The most affirming thing through this experience was my 15 pound dog. She knew I was ill and kept pace with my illness. In the beginning, when I was not that sick, she expected things to be as they always were although we had shortened all our interactions and walks. When I got sicker and sicker she seemed to know and would lie next to me. She also quit expecting to be walked. I was only feeding her once a day. It was fortunate that I already had a dog door so she could freely go into the backyard. When I was finally well enough to move about and do some things, I was shocked to see the too many to count piles of dog poo. Had I been out of it that long? I was thankful that she could take care of herself on that one. As I improved she came to expect more.

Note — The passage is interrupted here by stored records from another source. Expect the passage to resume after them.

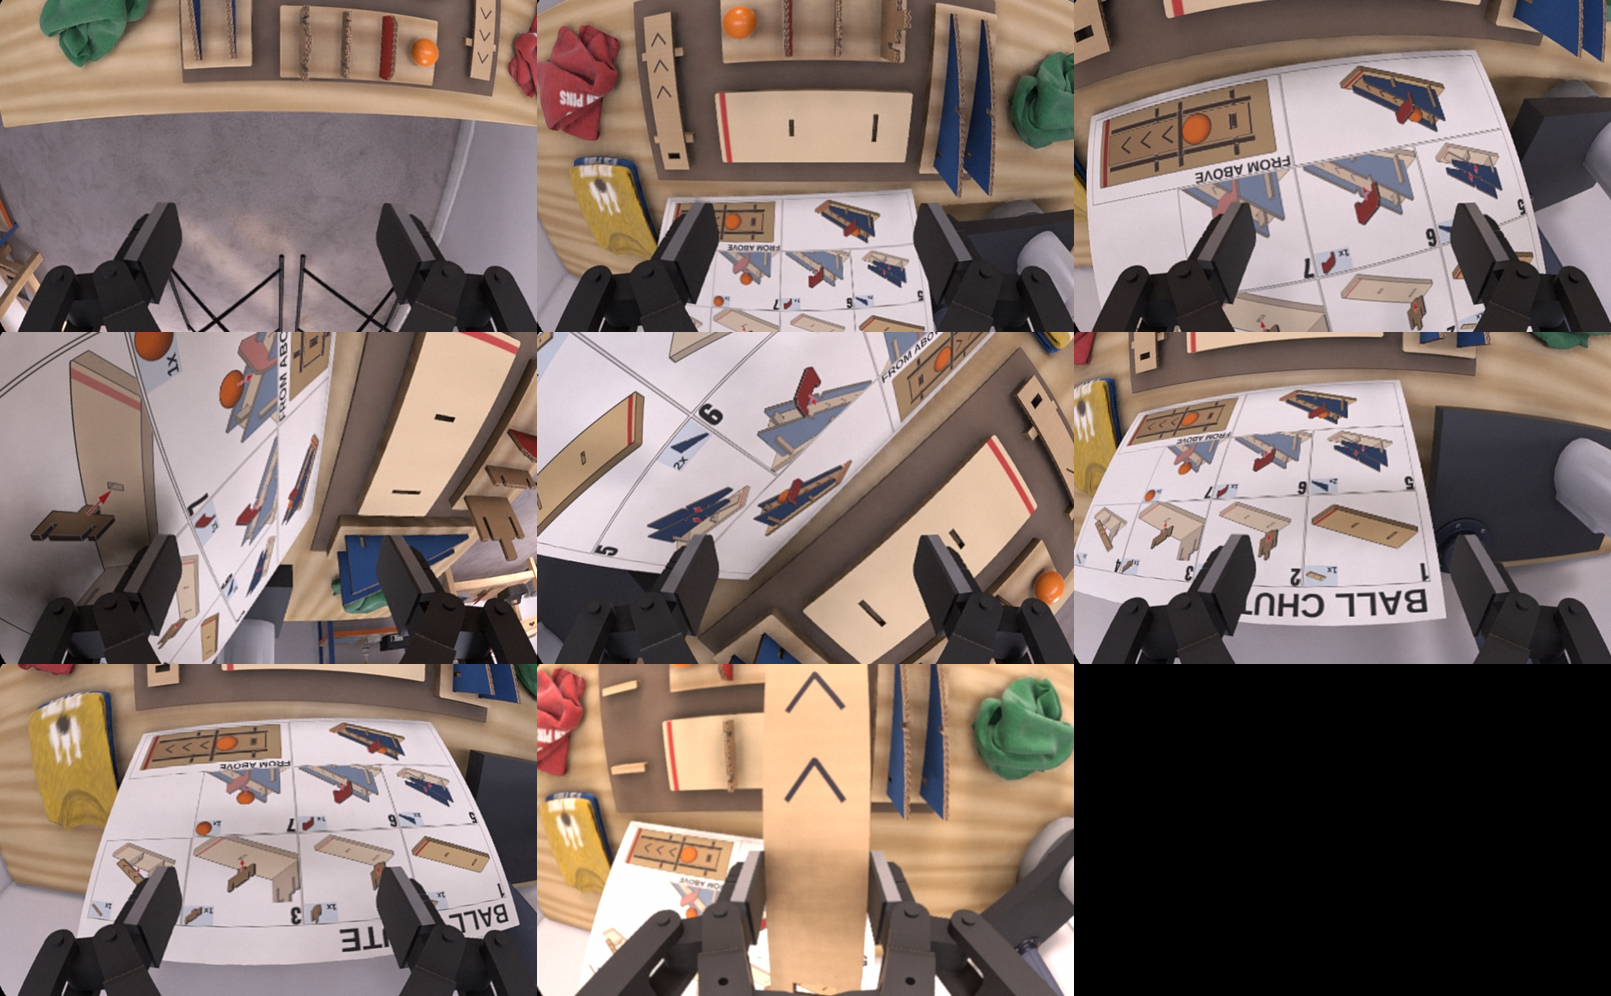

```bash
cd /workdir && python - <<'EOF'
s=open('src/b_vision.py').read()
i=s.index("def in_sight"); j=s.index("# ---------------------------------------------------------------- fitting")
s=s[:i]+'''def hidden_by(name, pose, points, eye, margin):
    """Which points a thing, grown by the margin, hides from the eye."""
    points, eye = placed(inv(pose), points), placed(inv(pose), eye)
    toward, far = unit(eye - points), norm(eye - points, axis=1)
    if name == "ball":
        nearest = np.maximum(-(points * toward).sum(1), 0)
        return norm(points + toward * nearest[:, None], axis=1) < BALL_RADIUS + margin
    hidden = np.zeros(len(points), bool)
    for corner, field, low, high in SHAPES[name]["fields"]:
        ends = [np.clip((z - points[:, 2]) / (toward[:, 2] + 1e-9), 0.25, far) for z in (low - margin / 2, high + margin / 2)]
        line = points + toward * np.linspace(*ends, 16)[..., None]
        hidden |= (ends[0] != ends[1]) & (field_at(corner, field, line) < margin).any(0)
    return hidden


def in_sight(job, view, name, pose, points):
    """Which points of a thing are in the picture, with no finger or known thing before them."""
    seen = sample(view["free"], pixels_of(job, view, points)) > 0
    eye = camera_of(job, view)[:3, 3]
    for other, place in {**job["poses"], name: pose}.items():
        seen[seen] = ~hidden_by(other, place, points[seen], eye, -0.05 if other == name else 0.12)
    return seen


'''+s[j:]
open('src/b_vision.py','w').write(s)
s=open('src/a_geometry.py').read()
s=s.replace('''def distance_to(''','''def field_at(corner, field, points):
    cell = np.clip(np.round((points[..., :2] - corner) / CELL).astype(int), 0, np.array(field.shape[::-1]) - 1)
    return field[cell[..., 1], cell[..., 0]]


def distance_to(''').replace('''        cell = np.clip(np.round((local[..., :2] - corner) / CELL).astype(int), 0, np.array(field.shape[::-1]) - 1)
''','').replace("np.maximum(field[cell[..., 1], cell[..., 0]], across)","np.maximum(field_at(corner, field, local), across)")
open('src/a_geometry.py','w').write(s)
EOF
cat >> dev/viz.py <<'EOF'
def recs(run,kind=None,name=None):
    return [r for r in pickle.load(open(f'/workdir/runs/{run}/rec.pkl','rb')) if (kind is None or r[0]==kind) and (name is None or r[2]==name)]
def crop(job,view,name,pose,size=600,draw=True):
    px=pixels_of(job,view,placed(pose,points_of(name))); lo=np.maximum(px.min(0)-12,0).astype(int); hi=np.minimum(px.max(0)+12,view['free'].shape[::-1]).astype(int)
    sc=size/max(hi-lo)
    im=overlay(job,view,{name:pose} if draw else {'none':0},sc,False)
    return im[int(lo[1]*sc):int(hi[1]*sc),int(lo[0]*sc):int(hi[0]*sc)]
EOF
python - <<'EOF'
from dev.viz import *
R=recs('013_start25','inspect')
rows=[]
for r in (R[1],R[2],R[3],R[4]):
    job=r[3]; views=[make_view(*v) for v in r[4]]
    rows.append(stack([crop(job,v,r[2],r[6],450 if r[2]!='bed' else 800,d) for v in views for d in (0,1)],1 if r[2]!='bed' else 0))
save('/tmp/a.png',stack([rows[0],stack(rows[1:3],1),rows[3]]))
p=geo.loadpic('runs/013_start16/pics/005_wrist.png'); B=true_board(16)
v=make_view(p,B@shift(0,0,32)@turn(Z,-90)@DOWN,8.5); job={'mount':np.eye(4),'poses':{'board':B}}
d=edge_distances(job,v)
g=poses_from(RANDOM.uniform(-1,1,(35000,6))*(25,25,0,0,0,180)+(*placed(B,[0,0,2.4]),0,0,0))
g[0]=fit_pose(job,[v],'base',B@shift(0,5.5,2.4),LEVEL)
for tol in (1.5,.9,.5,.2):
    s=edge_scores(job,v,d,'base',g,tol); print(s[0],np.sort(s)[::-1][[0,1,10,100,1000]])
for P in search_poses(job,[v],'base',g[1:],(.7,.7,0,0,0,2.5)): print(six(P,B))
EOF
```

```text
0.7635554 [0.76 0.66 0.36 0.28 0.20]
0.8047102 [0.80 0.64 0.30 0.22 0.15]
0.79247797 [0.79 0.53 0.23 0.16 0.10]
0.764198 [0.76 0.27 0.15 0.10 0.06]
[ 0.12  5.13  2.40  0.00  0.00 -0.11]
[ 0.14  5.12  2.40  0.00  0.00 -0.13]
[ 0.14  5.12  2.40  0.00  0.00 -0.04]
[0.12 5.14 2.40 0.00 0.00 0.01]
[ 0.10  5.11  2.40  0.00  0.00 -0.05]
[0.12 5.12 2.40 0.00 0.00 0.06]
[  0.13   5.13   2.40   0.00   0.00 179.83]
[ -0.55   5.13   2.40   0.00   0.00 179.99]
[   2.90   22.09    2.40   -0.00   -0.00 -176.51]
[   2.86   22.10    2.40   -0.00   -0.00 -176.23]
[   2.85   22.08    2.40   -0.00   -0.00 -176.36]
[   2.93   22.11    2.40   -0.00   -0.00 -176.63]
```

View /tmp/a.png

She would go to the front door and cry or paw on it or both. She meant "enough of this and let's get back to our long walks and routine." I too wanted that but it would come more slowly.
As I look back, I asked myself how did she know. In retrospect I realized that she would come up and smell my mouth. She continued to do that until I was almost fully recovered. I am guessing that my breath told her the state of my health. She is after all a hunter and lives by her nose so I am not surprised really. My other dog would have missed the whole thing if he were alive. He was a herder and his chief function was to get you where you were going as soon as possible! Not much smelling for him!
I think the shock and fear of how sick I was did not hit me until I started to get better. When I was going downhill, my reference to my past health seemed to go with it. After I began to heal I could compare how I had been with how healthy I always was. That was when it got scary. How could I have been THAT ill and for that long? But I was. I also realized that I did not ever want to be that sick again with ANYTHING. These feelings are fading as time passes and as the vivid memories fade. It also helps that I feel my usual energetic self. It took almost 9 weeks after I became ill for all my symptoms to go away. Taste and smell were the last to return. But they came back too.
BTW, whenever I went out while ill and to this day, I have ALWAYS worn a mask, carried hand sanitizer, and in stores wear gloves. In recovery, I sanitized everything that I had come in contact with and still do as needed: in the house, around the front door and in my car. I washed everything that went in the washer as well with bleach. The few clothes I wore I had to throw out. They brought back too many painful memories.
At this last edit it has now been over 10 weeks since I first got ill and I am still very healthy post Covid.